J’ai cru que ma mémoire suffirait pour retenir les recettes complexes
Mes premières semaines à Lhassa se passaient dans un monastère où le maître tibétain préparait ses remèdes traditionnels devant moi. C’était un rituel presque sacré : il mélangeait les herbes, expliquait oralement chaque étape dans un tibétain fleuri, souvent avec des termes locaux que je peinais à suivre. Je n’avais pas de carnet, personne ne m’avait demandé d’en prendre. Le maître récité les dosages en ‘ser’, une unité tibétaine de mesure que je ne connaissais pas encore bien. Je me concentrais sur l’observation, pensant que regarder et écouter suffiraient pour mémoriser tous ces détails. La répétition semblait une garantie, surtout dans ce cadre où chaque geste avait une signification précise.
J’évitais de noter, pensant que la mémoire visuelle et auditive, renforcée par la répétition, serait suffisante. Je me disais que ces recettes, comme le ‘Padma 28’ ou le ‘Rilbu’, étaient ancrées dans la tradition orale, qu’il fallait les vivre plutôt que les écrire. Cette confiance naïve m’a bercée, même quand le maître expliquait des phases techniques comme la filtration fine appelée ‘sa’, que je ne pouvais pas retranscrire sur le moment. Le maître répétait souvent que sans ‘sa’, le remède devenait impur, mais je n’avais aucun moyen de le noter sur le moment. Je croyais que la compréhension viendrait avec l’expérience, sans trace écrite.
Je n’ai pas saisi tout de suite que des détails comme les 7 jours de macération, indispensables à l’extraction des principes actifs, échappaient à ma mémoire. Le dosage précis en ‘ser’, la durée de chaque phase, la qualité des plantes – autant de points que je croyais pouvoir retenir sans appui.
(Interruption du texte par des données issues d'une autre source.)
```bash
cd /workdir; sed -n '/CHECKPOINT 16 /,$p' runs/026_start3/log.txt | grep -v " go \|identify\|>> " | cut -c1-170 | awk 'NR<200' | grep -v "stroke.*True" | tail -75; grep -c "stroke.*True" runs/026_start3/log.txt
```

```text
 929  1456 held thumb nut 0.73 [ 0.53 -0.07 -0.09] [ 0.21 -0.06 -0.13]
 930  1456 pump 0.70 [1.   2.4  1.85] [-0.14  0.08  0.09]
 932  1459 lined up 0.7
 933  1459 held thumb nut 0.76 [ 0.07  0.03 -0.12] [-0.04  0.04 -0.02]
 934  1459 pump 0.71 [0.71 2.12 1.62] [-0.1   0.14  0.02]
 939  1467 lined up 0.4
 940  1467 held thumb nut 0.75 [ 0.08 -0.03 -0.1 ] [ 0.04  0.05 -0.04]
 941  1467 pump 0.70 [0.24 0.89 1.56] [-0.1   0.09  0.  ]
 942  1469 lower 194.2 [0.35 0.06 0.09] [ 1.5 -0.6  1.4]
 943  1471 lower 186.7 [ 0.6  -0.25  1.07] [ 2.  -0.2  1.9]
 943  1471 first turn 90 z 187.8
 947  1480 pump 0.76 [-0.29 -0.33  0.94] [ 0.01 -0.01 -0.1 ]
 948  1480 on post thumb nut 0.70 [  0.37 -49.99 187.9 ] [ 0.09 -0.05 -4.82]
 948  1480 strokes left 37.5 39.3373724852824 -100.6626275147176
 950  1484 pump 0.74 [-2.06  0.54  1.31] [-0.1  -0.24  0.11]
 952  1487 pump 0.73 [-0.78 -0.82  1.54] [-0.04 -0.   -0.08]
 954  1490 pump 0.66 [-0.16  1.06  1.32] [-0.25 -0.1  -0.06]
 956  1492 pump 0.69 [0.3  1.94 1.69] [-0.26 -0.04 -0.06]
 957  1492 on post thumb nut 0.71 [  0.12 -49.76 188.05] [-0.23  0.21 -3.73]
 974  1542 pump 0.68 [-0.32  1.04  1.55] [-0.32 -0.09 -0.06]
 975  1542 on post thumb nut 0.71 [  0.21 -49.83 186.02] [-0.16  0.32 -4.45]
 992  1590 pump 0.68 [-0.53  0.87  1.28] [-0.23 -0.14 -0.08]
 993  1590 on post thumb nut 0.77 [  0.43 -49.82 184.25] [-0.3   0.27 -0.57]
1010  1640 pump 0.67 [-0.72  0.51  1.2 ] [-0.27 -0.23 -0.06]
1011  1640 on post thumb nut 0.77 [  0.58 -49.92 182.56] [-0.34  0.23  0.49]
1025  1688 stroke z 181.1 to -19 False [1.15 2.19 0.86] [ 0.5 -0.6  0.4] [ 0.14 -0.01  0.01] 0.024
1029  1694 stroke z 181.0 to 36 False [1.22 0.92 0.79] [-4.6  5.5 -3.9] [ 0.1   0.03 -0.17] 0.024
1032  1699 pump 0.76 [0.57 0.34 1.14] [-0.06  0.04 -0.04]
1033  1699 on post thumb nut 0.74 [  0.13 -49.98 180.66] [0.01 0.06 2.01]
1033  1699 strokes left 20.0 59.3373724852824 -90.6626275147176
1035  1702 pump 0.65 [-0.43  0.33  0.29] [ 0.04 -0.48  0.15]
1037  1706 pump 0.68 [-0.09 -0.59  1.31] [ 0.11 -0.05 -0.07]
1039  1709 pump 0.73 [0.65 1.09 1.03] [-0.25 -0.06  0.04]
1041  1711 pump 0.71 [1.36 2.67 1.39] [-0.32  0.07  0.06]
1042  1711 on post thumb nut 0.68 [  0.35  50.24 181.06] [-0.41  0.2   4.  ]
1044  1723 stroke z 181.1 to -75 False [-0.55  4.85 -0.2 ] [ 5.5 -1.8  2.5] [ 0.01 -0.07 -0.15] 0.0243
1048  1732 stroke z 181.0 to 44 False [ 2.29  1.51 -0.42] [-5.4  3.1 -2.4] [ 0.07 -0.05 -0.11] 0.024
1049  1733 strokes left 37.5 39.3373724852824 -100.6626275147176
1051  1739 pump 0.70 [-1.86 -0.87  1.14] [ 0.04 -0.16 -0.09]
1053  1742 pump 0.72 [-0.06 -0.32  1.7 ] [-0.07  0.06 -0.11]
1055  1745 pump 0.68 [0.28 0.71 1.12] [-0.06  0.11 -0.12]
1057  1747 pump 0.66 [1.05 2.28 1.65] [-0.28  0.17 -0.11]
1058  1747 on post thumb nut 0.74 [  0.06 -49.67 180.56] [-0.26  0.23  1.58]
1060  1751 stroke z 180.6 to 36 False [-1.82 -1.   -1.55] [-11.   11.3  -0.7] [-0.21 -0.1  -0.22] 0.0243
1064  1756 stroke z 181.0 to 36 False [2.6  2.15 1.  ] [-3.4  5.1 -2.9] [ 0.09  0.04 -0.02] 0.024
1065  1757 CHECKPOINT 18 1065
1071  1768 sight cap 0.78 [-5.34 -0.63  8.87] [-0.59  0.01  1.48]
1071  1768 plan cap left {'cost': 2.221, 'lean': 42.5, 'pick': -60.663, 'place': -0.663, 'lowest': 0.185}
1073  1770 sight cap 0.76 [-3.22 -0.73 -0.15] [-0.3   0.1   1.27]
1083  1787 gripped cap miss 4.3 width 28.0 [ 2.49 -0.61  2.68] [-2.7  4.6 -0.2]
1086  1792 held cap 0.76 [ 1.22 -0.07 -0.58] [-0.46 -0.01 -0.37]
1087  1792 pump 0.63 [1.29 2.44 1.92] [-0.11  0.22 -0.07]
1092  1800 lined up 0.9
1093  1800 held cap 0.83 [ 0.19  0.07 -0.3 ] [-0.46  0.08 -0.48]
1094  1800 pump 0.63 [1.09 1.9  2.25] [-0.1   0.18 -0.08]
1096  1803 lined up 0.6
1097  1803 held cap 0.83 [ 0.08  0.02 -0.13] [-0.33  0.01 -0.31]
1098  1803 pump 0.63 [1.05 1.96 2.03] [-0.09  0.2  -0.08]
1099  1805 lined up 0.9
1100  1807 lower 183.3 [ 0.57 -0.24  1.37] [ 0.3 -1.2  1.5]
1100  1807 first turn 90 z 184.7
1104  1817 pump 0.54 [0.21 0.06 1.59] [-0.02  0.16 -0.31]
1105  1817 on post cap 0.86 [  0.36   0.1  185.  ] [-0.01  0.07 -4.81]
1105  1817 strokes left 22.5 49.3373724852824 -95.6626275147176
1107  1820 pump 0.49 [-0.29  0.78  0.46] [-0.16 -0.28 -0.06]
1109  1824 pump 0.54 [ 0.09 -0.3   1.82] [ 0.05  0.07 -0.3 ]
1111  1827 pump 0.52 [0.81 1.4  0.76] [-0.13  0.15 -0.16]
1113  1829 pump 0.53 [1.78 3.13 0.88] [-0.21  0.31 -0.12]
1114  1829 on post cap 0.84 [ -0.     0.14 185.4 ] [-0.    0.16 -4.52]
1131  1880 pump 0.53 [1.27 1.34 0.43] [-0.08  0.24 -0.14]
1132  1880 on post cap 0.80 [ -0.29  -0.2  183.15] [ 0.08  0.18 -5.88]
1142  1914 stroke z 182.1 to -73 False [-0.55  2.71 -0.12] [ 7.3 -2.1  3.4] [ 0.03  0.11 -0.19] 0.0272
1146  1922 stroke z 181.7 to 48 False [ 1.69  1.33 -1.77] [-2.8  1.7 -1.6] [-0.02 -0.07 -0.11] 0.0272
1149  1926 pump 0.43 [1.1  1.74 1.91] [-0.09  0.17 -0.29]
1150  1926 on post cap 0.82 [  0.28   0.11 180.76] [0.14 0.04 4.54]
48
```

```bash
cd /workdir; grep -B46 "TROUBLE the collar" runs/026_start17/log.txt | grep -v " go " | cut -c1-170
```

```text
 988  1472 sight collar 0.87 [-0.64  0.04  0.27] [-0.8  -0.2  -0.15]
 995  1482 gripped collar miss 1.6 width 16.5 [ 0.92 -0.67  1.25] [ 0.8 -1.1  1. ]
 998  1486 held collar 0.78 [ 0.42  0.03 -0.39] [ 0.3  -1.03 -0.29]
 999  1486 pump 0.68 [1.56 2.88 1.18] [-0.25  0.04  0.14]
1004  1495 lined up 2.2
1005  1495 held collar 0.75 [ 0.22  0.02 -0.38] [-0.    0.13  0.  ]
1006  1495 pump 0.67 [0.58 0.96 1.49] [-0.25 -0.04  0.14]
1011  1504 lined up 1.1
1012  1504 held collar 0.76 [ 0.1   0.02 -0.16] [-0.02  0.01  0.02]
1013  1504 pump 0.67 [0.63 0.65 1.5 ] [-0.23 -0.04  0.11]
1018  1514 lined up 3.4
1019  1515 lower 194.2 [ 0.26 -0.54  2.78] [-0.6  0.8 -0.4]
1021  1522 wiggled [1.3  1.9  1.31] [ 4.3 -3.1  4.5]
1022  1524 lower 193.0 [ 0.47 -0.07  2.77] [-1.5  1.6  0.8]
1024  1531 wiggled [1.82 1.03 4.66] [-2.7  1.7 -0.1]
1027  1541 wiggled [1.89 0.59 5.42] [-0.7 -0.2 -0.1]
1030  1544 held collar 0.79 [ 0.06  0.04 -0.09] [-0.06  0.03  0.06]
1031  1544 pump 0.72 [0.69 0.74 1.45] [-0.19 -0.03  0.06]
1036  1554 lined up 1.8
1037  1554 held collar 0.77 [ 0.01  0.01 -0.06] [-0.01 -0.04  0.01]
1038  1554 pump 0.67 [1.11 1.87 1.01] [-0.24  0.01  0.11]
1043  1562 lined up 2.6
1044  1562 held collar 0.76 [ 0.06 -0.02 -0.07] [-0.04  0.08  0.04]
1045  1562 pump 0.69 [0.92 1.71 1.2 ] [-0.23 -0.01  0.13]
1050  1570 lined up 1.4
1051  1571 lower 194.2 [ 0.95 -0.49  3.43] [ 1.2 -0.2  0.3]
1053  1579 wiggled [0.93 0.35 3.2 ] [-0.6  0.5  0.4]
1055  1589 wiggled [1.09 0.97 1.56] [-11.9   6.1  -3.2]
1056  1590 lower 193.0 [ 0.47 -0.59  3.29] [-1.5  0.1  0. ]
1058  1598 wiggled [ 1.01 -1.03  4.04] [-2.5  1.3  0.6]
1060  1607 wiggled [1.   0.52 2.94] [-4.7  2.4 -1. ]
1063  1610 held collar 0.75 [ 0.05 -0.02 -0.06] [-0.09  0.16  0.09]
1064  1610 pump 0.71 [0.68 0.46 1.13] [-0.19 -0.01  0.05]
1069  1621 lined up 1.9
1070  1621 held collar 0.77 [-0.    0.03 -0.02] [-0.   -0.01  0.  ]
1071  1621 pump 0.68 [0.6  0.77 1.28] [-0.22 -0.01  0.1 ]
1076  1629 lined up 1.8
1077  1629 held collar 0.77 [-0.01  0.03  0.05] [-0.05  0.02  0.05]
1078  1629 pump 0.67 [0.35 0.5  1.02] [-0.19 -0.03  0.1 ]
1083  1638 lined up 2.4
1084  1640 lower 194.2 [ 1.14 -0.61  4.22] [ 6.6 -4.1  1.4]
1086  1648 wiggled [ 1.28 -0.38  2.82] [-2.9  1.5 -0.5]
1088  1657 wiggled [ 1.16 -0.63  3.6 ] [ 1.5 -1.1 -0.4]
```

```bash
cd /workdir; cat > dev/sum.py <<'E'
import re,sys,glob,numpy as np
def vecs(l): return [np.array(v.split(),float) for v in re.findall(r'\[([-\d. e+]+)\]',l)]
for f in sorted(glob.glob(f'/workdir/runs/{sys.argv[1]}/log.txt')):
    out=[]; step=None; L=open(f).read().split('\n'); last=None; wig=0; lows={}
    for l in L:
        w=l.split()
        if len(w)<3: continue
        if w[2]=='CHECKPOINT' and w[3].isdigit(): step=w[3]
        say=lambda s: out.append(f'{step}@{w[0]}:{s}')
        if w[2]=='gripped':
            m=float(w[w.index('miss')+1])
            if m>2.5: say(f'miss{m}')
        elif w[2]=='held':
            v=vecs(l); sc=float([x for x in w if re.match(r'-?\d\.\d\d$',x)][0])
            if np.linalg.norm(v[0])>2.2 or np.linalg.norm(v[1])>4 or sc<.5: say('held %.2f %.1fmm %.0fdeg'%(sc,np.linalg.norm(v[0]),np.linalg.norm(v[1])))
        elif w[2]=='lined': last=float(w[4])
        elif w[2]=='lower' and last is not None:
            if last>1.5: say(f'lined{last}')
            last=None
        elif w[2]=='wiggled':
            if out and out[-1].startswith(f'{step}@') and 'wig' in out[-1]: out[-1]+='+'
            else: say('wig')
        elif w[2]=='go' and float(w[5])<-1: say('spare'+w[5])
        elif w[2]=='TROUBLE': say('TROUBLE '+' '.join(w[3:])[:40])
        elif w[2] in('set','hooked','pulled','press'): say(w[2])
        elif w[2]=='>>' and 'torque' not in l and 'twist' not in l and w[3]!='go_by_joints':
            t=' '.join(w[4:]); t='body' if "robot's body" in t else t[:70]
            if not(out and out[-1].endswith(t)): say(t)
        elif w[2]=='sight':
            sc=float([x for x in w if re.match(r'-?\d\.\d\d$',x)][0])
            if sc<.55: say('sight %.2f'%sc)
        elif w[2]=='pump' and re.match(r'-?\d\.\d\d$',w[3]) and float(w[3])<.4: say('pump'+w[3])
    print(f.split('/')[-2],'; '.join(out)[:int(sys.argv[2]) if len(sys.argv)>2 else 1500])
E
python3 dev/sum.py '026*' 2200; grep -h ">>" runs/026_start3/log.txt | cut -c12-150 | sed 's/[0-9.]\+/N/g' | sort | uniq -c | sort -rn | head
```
En fait, j’étais déjà en train de perdre des bouts vitaux, notamment parce que la langue et le vocabulaire technique tibétain ne sont pas simples à retenir dans la précipitation des séances. Le signal que j’ai ignoré, c’était la complexité des termes et le rythme oral du maître qui laissait peu de place à la prise de notes.
J’ai aussi sous-estimé la difficulté à me souvenir des noms précis des plantes, souvent désignées par des appellations locales. Cette absence de repères écrits signait une faille dans mon apprentissage. Je pensais que l’observation visuelle des plantes suffirait, mais sans annotation, j’ai rapidement confondu certaines espèces. Ce qui me semblait une posture respectueuse de la tradition s’est avéré une erreur de méthode. Cette confiance reposait sur un souvenir fragile, incapable de restituer la complexité technique et la rigueur nécessaire à chaque étape.
Au final, la séance où le maître expliquait la filtration ‘sa’ m’a marquée. Je n’avais aucune note, aucune image dans ma tête pour me rappeler précisément ce passage. Cette filtration, qui élimine les impuretés invisibles, conditionne la pureté du remède. Sans trace écrite, je me suis retrouvée démunie, incapable de reproduire ce passage clé. J’ai appris à mes dépens que la mémoire seule ne suffit pas pour garder des recettes aussi complexes.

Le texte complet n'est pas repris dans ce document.